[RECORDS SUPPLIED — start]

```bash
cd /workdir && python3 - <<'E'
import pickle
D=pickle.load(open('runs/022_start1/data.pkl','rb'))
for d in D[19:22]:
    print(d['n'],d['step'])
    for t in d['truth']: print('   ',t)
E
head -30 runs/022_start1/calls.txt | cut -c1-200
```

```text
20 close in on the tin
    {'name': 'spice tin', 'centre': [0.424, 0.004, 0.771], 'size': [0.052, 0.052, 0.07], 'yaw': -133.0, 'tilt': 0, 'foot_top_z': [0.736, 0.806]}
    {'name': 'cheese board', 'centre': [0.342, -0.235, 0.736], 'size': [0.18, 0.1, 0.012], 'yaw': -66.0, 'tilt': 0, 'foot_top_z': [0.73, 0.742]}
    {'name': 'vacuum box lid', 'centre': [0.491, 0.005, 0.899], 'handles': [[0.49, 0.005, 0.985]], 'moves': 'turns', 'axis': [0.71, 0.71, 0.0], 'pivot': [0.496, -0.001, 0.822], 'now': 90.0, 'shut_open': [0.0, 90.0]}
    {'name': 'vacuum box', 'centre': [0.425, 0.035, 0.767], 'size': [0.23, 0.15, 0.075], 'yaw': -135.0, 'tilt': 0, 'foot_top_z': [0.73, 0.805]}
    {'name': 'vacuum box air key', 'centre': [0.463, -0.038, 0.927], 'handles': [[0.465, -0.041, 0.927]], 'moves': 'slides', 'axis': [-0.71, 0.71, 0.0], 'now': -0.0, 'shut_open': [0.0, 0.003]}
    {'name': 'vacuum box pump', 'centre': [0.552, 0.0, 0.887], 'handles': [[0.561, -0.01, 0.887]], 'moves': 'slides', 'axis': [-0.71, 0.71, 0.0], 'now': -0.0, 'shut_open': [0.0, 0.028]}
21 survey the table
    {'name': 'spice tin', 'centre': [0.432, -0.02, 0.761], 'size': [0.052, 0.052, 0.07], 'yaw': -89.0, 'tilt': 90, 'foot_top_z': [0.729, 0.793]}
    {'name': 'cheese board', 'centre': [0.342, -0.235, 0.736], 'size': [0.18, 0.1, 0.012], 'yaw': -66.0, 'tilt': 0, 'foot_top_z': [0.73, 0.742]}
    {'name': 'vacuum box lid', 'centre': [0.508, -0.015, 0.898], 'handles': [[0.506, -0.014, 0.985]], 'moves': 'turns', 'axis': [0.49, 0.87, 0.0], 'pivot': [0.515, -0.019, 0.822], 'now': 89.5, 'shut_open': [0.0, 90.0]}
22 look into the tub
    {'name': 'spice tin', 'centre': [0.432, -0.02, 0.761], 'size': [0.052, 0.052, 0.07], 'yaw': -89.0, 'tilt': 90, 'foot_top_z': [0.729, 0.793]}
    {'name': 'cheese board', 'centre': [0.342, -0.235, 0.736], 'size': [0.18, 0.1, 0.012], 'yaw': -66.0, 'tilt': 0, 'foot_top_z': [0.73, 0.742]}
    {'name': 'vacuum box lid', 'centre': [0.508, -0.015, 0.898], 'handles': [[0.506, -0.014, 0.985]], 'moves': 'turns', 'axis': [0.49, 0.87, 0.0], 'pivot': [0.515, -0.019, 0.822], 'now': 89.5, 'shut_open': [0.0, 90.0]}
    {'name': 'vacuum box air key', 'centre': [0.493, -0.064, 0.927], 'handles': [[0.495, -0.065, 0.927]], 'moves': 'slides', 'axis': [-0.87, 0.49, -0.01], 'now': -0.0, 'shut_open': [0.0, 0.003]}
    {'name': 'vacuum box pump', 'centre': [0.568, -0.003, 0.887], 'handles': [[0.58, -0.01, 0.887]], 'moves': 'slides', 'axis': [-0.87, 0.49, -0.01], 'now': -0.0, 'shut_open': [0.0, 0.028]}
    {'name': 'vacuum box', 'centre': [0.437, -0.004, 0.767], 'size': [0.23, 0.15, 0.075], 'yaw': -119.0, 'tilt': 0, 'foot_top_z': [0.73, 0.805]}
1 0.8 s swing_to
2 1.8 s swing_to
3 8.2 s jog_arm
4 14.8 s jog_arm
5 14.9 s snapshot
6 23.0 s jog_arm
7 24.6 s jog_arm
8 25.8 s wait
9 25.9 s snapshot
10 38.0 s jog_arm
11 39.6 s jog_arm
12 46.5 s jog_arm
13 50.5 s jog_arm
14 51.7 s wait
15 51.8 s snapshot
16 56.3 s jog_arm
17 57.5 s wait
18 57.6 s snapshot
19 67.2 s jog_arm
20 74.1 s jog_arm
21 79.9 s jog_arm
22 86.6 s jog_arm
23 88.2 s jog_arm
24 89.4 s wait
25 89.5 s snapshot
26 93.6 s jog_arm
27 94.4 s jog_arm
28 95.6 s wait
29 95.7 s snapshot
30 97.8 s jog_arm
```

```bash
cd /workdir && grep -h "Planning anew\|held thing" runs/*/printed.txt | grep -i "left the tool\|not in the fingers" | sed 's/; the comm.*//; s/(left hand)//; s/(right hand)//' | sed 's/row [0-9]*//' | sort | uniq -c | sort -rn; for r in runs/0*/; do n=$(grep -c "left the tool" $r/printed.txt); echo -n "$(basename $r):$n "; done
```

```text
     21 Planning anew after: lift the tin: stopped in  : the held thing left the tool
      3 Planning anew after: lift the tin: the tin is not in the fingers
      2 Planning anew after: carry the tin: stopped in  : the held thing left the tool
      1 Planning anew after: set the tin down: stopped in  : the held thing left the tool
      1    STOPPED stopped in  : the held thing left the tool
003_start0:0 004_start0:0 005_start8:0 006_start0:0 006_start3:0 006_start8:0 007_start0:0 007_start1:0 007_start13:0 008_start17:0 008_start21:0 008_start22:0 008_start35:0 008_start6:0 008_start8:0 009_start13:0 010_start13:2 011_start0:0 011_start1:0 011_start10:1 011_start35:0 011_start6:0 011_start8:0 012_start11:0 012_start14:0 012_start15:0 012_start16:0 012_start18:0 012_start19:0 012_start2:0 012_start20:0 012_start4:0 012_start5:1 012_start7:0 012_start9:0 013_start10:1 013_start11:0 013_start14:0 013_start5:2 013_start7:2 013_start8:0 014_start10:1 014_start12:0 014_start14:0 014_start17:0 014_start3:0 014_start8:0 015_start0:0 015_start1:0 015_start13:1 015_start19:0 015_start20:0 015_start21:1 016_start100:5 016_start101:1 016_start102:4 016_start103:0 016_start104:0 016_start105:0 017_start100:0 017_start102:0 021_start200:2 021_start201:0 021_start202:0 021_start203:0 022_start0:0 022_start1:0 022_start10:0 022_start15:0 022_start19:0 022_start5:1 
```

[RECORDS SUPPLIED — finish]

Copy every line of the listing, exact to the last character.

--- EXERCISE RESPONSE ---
```bash
cd /workdir && python3 - <<'E'
import pickle
D=pickle.load(open('runs/022_start1/data.pkl','rb'))
for d in D[19:22]:
    print(d['n'],d['step'])
    for t in d['truth']: print('   ',t)
E
head -30 runs/022_start1/calls.txt | cut -c1-200
```

```text
20 close in on the tin
    {'name': 'spice tin', 'centre': [0.424, 0.004, 0.771], 'size': [0.052, 0.052, 0.07], 'yaw': -133.0, 'tilt': 0, 'foot_top_z': [0.736, 0.806]}
    {'name': 'cheese board', 'centre': [0.342, -0.235, 0.736], 'size': [0.18, 0.1, 0.012], 'yaw': -66.0, 'tilt': 0, 'foot_top_z': [0.73, 0.742]}
    {'name': 'vacuum box lid', 'centre': [0.491, 0.005, 0.899], 'handles': [[0.49, 0.005, 0.985]], 'moves': 'turns', 'axis': [0.71, 0.71, 0.0], 'pivot': [0.496, -0.001, 0.822], 'now': 90.0, 'shut_open': [0.0, 90.0]}
    {'name': 'vacuum box', 'centre': [0.425, 0.035, 0.767], 'size': [0.23, 0.15, 0.075], 'yaw': -135.0, 'tilt': 0, 'foot_top_z': [0.73, 0.805]}
    {'name': 'vacuum box air key', 'centre': [0.463, -0.038, 0.927], 'handles': [[0.465, -0.041, 0.927]], 'moves': 'slides', 'axis': [-0.71, 0.71, 0.0], 'now': -0.0, 'shut_open': [0.0, 0.003]}
    {'name': 'vacuum box pump', 'centre': [0.552, 0.0, 0.887], 'handles': [[0.561, -0.01, 0.887]], 'moves': 'slides', 'axis': [-0.71, 0.71, 0.0], 'now': -0.0, 'shut_open': [0.0, 0.028]}
21 survey the table
    {'name': 'spice tin', 'centre': [0.432, -0.02, 0.761], 'size': [0.052, 0.052, 0.07], 'yaw': -89.0, 'tilt': 90, 'foot_top_z': [0.729, 0.793]}
    {'name': 'cheese board', 'centre': [0.342, -0.235, 0.736], 'size': [0.18, 0.1, 0.012], 'yaw': -66.0, 'tilt': 0, 'foot_top_z': [0.73, 0.742]}
    {'name': 'vacuum box lid', 'centre': [0.508, -0.015, 0.898], 'handles': [[0.506, -0.014, 0.985]], 'moves': 'turns', 'axis': [0.49, 0.87, 0.0], 'pivot': [0.515, -0.019, 0.822], 'now': 89.5, 'shut_open': [0.0, 90.0]}
22 look into the tub
    {'name': 'spice tin', 'centre': [0.432, -0.02, 0.761], 'size': [0.052, 0.052, 0.07], 'yaw': -89.0, 'tilt': 90, 'foot_top_z': [0.729, 0.793]}
    {'name': 'cheese board', 'centre': [0.342, -0.235, 0.736], 'size': [0.18, 0.1, 0.012], 'yaw': -66.0, 'tilt': 0, 'foot_top_z': [0.73, 0.742]}
    {'name': 'vacuum box lid', 'centre': [0.508, -0.015, 0.898], 'handles': [[0.506, -0.014, 0.985]], 'moves': 'turns', 'axis': [0.49, 0.87, 0.0], 'pivot': [0.515, -0.019, 0.822], 'now': 89.5, 'shut_open': [0.0, 90.0]}
    {'name': 'vacuum box air key', 'centre': [0.493, -0.064, 0.927], 'handles': [[0.495, -0.065, 0.927]], 'moves': 'slides', 'axis': [-0.87, 0.49, -0.01], 'now': -0.0, 'shut_open': [0.0, 0.003]}
    {'name': 'vacuum box pump', 'centre': [0.568, -0.003, 0.887], 'handles': [[0.58, -0.01, 0.887]], 'moves': 'slides', 'axis': [-0.87, 0.49, -0.01], 'now': -0.0, 'shut_open': [0.0, 0.028]}
    {'name': 'vacuum box', 'centre': [0.437, -0.004, 0.767], 'size': [0.23, 0.15, 0.075], 'yaw': -119.0, 'tilt': 0, 'foot_top_z': [0.73, 0.805]}
1 0.8 s swing_to
2 1.8 s swing_to
3 8.2 s jog_arm
4 14.8 s jog_arm
5 14.9 s snapshot
6 23.0 s jog_arm
7 24.6 s jog_arm
8 25.8 s wait
9 25.9 s snapshot
10 38.0 s jog_arm
11 39.6 s jog_arm
12 46.5 s jog_arm
13 50.5 s jog_arm
14 51.7 s wait
15 51.8 s snapshot
16 56.3 s jog_arm
17 57.5 s wait
18 57.6 s snapshot
19 67.2 s jog_arm
20 74.1 s jog_arm
21 79.9 s jog_arm
22 86.6 s jog_arm
23 88.2 s jog_arm
24 89.4 s wait
25 89.5 s snapshot
26 93.6 s jog_arm
27 94.4 s jog_arm
28 95.6 s wait
29 95.7 s snapshot
30 97.8 s jog_arm
```

```bash
cd /workdir && grep -h "Planning anew\|held thing" runs/*/printed.txt | grep -i "left the tool\|not in the fingers" | sed 's/; the comm.*//; s/(left hand)//; s/(right hand)//' | sed 's/row [0-9]*//' | sort | uniq -c | sort -rn; for r in runs/0*/; do n=$(grep -c "left the tool" $r/printed.txt); echo -n "$(basename $r):$n "; done
```

```text
     21 Planning anew after: lift the tin: stopped in  : the held thing left the tool
      3 Planning anew after: lift the tin: the tin is not in the fingers
      2 Planning anew after: carry the tin: stopped in  : the held thing left the tool
      1 Planning anew after: set the tin down: stopped in  : the held thing left the tool
      1    STOPPED stopped in  : the held thing left the tool
003_start0:0 004_start0:0 005_start8:0 006_start0:0 006_start3:0 006_start8:0 007_start0:0 007_start1:0 007_start13:0 008_start17:0 008_start21:0 008_start22:0 008_start35:0 008_start6:0 008_start8:0 009_start13:0 010_start13:2 011_start0:0 011_start1:0 011_start10:1 011_start35:0 011_start6:0 011_start8:0 012_start11:0 012_start14:0 012_start15:0 012_start16:0 012_start18:0 012_start19:0 012_start2:0 012_start20:0 012_start4:0 012_start5:1 012_start7:0 012_start9:0 013_start10:1 013_start11:0 013_start14:0 013_start5:2 013_start7:2 013_start8:0 014_start10:1 014_start12:0 014_start14:0 014_start17:0 014_start3:0 014_start8:0 015_start0:0 015_start1:0 015_start13:1 015_start19:0 015_start20:0 015_start21:1 016_start100:5 016_start101:1 016_start102:4 016_start103:0 016_start104:0 016_start105:0 017_start100:0 017_start102:0 021_start200:2 021_start201:0 021_start202:0 021_start203:0 022_start0:0 022_start1:0 022_start10:0 022_start15:0 022_start19:0 022_start5:1 
```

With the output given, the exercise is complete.